Jueves 29 de diciembre. Matutina para adultos – “La última palabra”
«Hendió una roca y brotó agua, como un río fluyó por el desierto. Se acordó de su santa promesa, la que había hecho a Abrahán, su siervo, y con gozo liberó a su pueblo, con regocijo a sus elegidos”. Salmo 105: 41-43, LPH
¡POBRE MOISÉS! Durante cuarenta años largos y agotadores viene siendo tanto niñera como dirigente de una congregación de niños. Lleva cuarenta años rogando al Señor que, por favor, dé al pueblo una nueva oportunidad: «si no, bórrame del libro que has escrito» (Éxo. 32: 32). Y ahora, en la frontera misma de la tierra prometida, el jefe pierde los papeles, se desmorona y, en un abrir y cerrar de ojos, oye la sentencia divina: «No pasarás allá» (Deut. 34: 4). En su discurso de despedida, Moisés cuenta a los hijos de Israel que rogó a Dios que revocase el veredicto, hasta que, por fin, Cristo no pudo aguantar más. Cuando tu hijo llora, también te rompe el corazón. «No me hables más de este asunto» (Deut. 3: 26).

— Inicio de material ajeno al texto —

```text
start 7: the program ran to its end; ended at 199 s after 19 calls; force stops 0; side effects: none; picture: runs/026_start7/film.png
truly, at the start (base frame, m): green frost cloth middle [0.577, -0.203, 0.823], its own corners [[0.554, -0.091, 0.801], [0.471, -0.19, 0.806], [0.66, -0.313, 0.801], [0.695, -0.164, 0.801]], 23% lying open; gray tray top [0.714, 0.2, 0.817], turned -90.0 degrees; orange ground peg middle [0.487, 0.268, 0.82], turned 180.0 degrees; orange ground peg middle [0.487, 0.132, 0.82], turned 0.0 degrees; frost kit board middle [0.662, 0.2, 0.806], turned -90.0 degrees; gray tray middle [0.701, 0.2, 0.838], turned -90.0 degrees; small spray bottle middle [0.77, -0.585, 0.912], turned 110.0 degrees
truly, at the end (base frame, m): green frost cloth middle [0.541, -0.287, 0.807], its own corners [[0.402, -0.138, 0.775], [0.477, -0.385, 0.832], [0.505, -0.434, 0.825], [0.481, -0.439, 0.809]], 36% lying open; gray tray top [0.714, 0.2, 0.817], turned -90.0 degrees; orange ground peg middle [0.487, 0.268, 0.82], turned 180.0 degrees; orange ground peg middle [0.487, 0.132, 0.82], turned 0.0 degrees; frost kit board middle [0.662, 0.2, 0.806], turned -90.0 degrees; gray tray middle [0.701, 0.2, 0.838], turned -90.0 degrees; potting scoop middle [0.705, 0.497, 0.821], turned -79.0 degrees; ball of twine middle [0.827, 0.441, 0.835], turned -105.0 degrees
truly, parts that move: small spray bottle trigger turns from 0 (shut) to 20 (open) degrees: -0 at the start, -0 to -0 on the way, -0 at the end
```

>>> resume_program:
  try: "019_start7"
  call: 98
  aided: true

Moisés está de pie ante su pueblo por última vez. Con los brazos extendidos ante aquel mar de rostros, sus últimas palabras son una promesa inolvidable para los elegidos de todos los tiempos: «¡Bienaventurado tú, Israel! ¿Quién como tú, pueblo salvado por Jehová? Él es tu escudo protector, la espada de tu triunfo. Así que tus enemigos serán humillados, y tú pisotearás sus lugares altos» (Deut. 33: 29). Y entonces el varón de Dios se aparta lentamente de los que han sido su vida y, completamente solo, empieza el ascenso final a su última montaña. Allí, en la cima del monte Nebo, el Señor le mostró toda la tierra; después Moisés falleció y el Señor lo enterró, pero «hasta la fecha nadie sabe dónde está su sepultura» (ver Deut. 34: 1-6, NVI); nadie, por supuesto, salvo Dios, que nunca olvida dónde están sus amigos.
Un día, en el canal History del cielo, quiero ver la repetición divina del momento vertiginoso de Judas 9, cuando la Misericordia llegó desde el salón del trono del universo para emplazar a alguien. Imponente, sobre los restos polvorientos de su fiel amigo, se alza el Cristo reencarnado, vestido en la ardiente luz blanca de la eternidad. Levanta las manos. Los ángeles que lo han acompañado y Lucifer con sus demonios, que inútilmente han intentado resistirlo, observan todos con los ojos como platos, porque nadie en la historia galáctica ha contemplado aun lo que está a punto de suceder. Se oye un grito triunfante: «Despiértate, tú que duermes, y levántate de los muertos» (Efe. 5: 14). Y «en un abrir y cerrar de ojos» (1 Cor. 15: 52), ante un universo que ha aguantado la respiración, tiembla el polvo que cubre la montaña y, de repente, Moisés es: ¡joven y para siempre! Y en el subsiguiente alborozo extático, mientras Cristo y el amigo se abrazan, el universo se inclina maravillado ante la resplandeciente verdad de que ¡ni siquiera la muerte puede impedir la entrada de los elegidos a la tierra prometida! Bendito sea el Dios que siempre tendrá la última palabra.